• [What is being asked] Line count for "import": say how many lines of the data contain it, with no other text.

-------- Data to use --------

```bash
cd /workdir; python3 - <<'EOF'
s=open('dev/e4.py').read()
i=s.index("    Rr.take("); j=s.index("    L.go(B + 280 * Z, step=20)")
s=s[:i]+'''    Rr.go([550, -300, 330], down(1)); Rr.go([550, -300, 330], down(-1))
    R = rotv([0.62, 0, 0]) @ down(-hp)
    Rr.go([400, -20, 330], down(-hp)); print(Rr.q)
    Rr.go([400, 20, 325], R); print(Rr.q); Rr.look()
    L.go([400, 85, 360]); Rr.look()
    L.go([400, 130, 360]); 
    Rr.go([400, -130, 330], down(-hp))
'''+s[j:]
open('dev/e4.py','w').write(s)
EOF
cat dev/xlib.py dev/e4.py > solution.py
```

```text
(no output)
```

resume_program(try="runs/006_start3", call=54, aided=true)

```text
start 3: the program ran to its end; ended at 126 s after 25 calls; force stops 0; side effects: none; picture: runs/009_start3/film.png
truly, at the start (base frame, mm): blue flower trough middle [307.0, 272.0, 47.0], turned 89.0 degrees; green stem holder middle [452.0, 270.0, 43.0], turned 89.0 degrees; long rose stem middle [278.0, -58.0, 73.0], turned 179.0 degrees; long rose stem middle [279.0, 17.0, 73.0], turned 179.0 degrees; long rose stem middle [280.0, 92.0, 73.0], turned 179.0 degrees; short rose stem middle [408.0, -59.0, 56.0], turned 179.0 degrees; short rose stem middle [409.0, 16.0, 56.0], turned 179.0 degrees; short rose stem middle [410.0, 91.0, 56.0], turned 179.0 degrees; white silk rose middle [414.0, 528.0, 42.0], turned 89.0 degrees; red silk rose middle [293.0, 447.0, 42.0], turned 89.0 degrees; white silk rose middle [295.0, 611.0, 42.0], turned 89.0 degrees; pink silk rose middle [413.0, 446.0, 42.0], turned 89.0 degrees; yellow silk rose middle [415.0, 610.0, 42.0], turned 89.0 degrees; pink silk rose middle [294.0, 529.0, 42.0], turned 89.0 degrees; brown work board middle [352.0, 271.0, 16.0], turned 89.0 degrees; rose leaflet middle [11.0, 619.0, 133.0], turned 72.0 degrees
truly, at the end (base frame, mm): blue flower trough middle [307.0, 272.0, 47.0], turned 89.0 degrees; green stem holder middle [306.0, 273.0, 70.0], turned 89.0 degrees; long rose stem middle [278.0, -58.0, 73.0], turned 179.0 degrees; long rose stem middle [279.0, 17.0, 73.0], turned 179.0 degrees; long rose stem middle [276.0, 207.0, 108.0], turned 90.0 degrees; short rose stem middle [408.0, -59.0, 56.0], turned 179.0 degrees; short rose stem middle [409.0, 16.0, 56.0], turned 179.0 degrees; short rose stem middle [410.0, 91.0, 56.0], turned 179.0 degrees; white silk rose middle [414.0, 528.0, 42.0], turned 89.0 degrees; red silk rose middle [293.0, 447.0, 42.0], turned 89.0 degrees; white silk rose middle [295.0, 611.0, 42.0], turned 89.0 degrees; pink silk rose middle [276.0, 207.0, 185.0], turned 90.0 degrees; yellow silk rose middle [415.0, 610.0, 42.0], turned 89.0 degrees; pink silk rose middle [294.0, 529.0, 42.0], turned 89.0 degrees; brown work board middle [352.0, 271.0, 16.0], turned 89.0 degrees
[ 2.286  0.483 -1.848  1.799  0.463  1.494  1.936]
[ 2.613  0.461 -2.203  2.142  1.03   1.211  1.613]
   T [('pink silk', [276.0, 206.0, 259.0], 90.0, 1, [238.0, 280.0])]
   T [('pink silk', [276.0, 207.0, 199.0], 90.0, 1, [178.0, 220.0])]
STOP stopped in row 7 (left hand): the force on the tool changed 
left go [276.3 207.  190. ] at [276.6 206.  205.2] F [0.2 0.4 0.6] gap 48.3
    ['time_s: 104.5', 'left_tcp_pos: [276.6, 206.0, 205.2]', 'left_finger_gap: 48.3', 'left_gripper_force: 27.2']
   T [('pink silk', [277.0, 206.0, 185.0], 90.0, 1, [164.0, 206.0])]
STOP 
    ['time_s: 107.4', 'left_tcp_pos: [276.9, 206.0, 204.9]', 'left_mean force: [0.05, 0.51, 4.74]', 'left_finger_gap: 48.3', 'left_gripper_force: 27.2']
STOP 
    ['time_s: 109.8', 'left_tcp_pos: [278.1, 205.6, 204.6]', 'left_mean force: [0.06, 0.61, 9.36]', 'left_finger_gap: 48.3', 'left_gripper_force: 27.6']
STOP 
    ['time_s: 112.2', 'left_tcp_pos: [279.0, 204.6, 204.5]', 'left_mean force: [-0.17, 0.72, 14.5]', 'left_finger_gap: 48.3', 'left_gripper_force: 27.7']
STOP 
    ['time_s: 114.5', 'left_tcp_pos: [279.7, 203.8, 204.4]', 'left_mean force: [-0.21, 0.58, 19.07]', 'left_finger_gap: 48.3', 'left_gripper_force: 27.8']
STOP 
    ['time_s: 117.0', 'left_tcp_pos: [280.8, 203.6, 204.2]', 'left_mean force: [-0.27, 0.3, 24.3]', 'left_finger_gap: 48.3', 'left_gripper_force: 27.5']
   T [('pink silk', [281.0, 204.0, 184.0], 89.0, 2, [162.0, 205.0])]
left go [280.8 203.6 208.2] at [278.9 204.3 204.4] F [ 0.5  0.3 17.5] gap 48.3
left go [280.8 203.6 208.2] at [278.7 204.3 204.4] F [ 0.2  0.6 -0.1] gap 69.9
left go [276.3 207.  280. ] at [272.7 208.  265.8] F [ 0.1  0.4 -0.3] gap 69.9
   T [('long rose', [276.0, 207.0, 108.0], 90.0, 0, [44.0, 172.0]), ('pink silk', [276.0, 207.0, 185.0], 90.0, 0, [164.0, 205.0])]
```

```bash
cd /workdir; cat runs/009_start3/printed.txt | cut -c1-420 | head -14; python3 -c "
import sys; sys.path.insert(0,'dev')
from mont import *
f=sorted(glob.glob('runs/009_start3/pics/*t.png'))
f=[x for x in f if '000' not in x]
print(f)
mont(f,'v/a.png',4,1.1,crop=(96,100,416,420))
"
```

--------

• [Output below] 2